Regier’s day was similarly light on spare time. Beyond the daily hustle, though, he said one of the biggest challenges is simply familiarizing himself with the faces and names of legislators, government officials, lobbyists and other characters that pack the five floors of the Capital during Helena’s busy season.

“I can see the value of being a veteran legislator; you know who’s representing what organization, you know the tendencies of other legislators,” he said.

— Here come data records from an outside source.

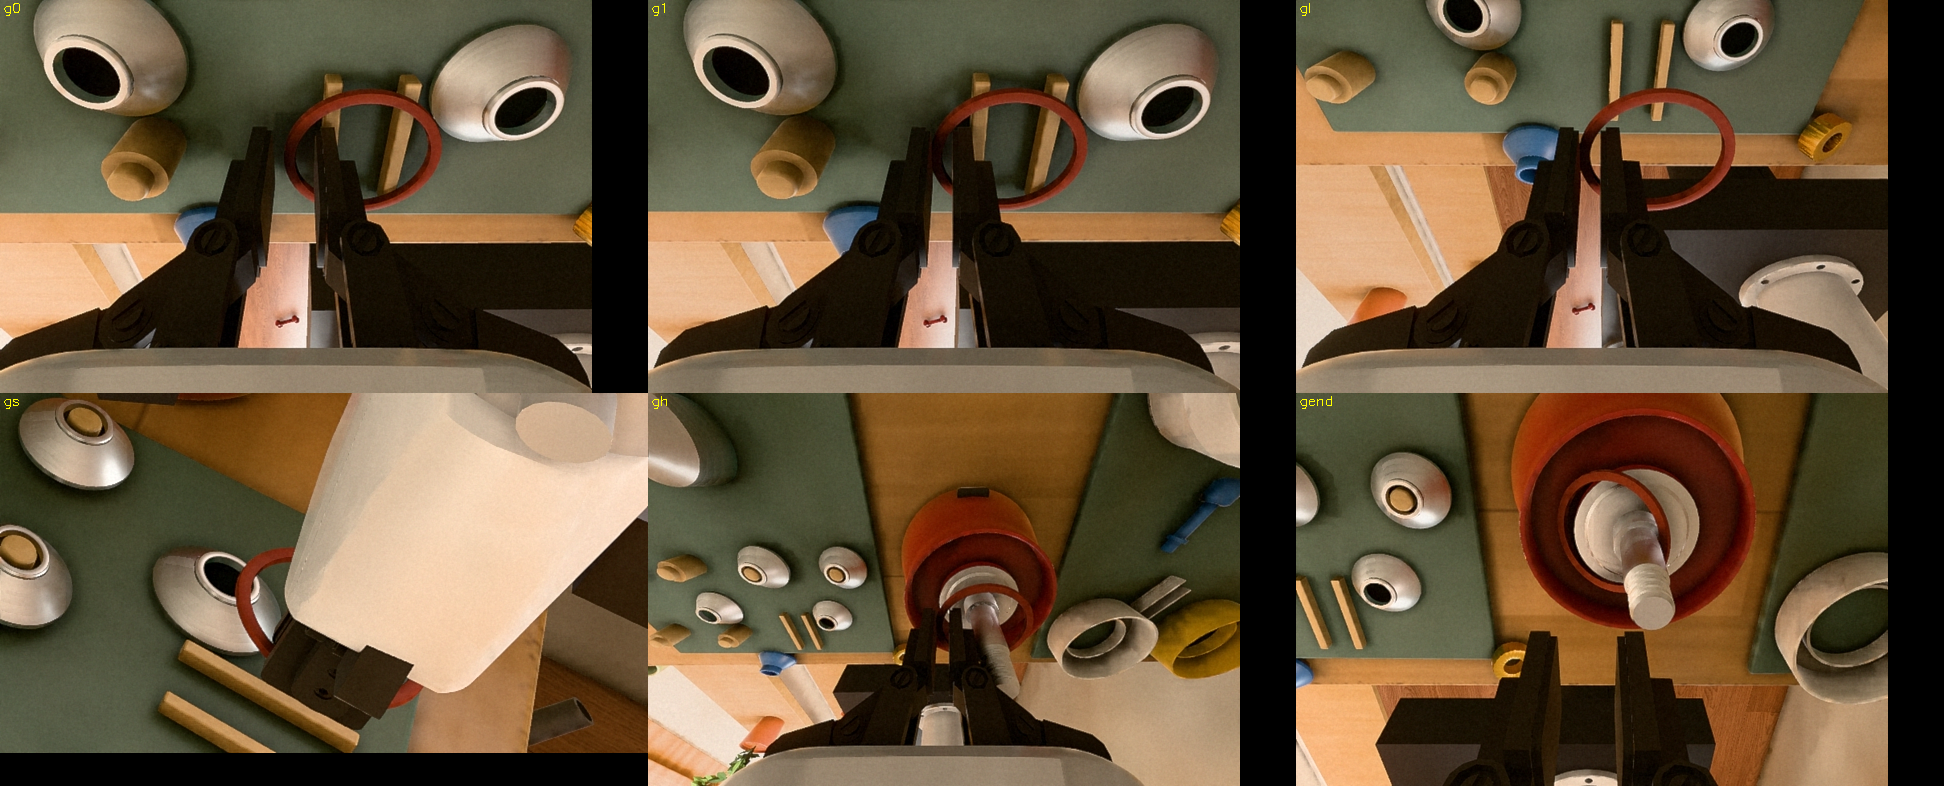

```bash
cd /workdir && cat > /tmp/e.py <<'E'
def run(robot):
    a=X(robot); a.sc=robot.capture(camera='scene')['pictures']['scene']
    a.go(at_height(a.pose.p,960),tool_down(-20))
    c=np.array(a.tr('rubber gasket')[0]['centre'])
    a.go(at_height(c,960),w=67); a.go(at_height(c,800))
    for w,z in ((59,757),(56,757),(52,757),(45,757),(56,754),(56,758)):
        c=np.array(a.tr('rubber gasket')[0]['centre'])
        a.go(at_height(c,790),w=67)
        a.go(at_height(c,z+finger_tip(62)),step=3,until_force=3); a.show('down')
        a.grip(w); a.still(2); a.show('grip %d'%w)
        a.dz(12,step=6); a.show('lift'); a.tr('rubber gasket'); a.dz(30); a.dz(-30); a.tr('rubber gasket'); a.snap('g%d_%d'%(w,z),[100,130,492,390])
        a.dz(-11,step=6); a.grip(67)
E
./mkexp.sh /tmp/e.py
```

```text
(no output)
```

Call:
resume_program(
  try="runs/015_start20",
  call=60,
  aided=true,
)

Although just a few weeks into his new job, Regier said if he had to offer advice to a freshman, it would be this: “Just keep your mouth shut, and listen. And when you do talk, ask a lot of questions. It’s a learning process, and that’s the only way to learn.”

While they occupy seats on separate sides of the aisle, both of the Flathead’s freshmen are surprised by one common thread of the session to date — the civility.

“There’s a lot of great people on the other side of the aisle. I think I’ll have really great friendships,” Fern said. “You have to know the person, and know where they’re coming from.”